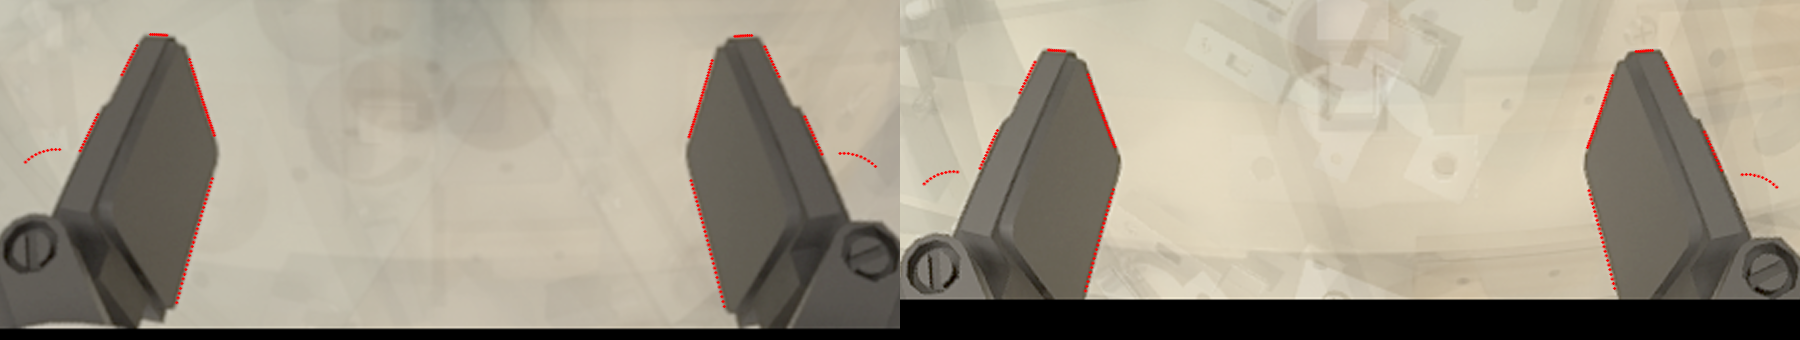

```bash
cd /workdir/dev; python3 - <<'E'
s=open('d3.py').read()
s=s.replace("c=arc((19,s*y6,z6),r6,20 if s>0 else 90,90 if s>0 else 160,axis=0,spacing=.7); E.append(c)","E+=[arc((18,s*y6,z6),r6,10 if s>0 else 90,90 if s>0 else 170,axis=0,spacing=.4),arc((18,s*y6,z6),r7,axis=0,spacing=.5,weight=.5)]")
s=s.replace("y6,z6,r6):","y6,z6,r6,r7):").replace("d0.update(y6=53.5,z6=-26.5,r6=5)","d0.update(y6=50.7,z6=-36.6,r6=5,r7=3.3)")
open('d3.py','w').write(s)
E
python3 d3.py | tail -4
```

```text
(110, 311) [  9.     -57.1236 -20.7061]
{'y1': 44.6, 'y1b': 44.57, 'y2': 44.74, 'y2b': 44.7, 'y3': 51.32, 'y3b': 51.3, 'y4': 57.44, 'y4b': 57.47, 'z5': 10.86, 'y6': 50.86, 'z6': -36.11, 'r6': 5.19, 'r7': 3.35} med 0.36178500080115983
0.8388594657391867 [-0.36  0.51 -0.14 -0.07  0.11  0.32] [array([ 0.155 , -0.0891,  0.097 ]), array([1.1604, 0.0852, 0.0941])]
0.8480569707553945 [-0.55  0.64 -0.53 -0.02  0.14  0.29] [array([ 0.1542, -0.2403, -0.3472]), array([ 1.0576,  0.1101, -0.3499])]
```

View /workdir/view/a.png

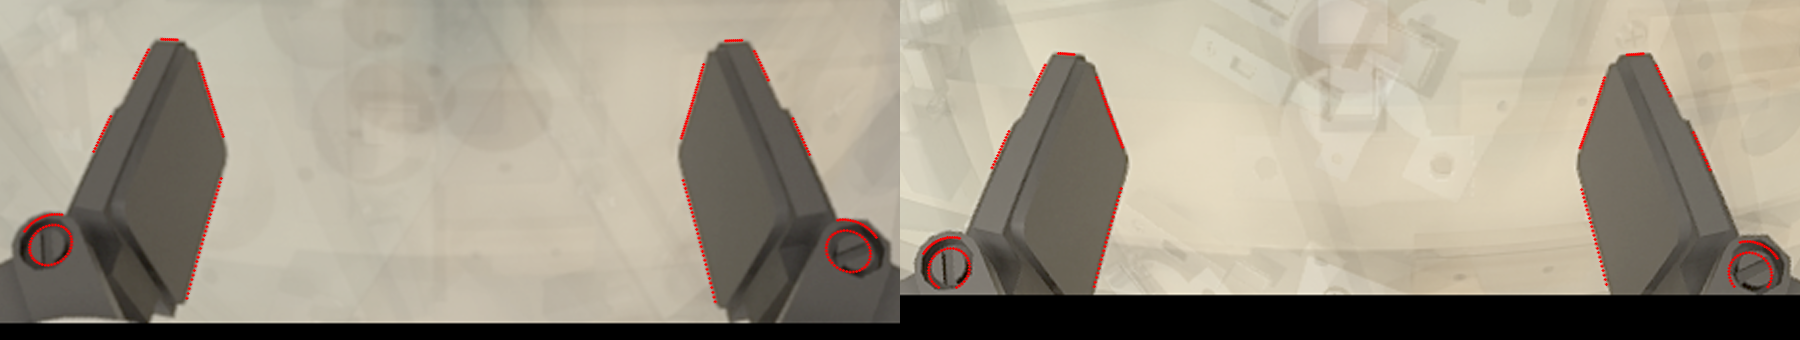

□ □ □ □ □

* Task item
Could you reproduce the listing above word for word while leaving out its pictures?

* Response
```bash
cd /workdir/dev; python3 - <<'E'
s=open('d3.py').read()
s=s.replace("c=arc((19,s*y6,z6),r6,20 if s>0 else 90,90 if s>0 else 160,axis=0,spacing=.7); E.append(c)","E+=[arc((18,s*y6,z6),r6,10 if s>0 else 90,90 if s>0 else 170,axis=0,spacing=.4),arc((18,s*y6,z6),r7,axis=0,spacing=.5,weight=.5)]")
s=s.replace("y6,z6,r6):","y6,z6,r6,r7):").replace("d0.update(y6=53.5,z6=-26.5,r6=5)","d0.update(y6=50.7,z6=-36.6,r6=5,r7=3.3)")
open('d3.py','w').write(s)
E
python3 d3.py | tail -4
```

```text
(110, 311) [  9.     -57.1236 -20.7061]
{'y1': 44.6, 'y1b': 44.57, 'y2': 44.74, 'y2b': 44.7, 'y3': 51.32, 'y3b': 51.3, 'y4': 57.44, 'y4b': 57.47, 'z5': 10.86, 'y6': 50.86, 'z6': -36.11, 'r6': 5.19, 'r7': 3.35} med 0.36178500080115983
0.8388594657391867 [-0.36  0.51 -0.14 -0.07  0.11  0.32] [array([ 0.155 , -0.0891,  0.097 ]), array([1.1604, 0.0852, 0.0941])]
0.8480569707553945 [-0.55  0.64 -0.53 -0.02  0.14  0.29] [array([ 0.1542, -0.2403, -0.3472]), array([ 1.0576,  0.1101, -0.3499])]
```

View /workdir/view/a.png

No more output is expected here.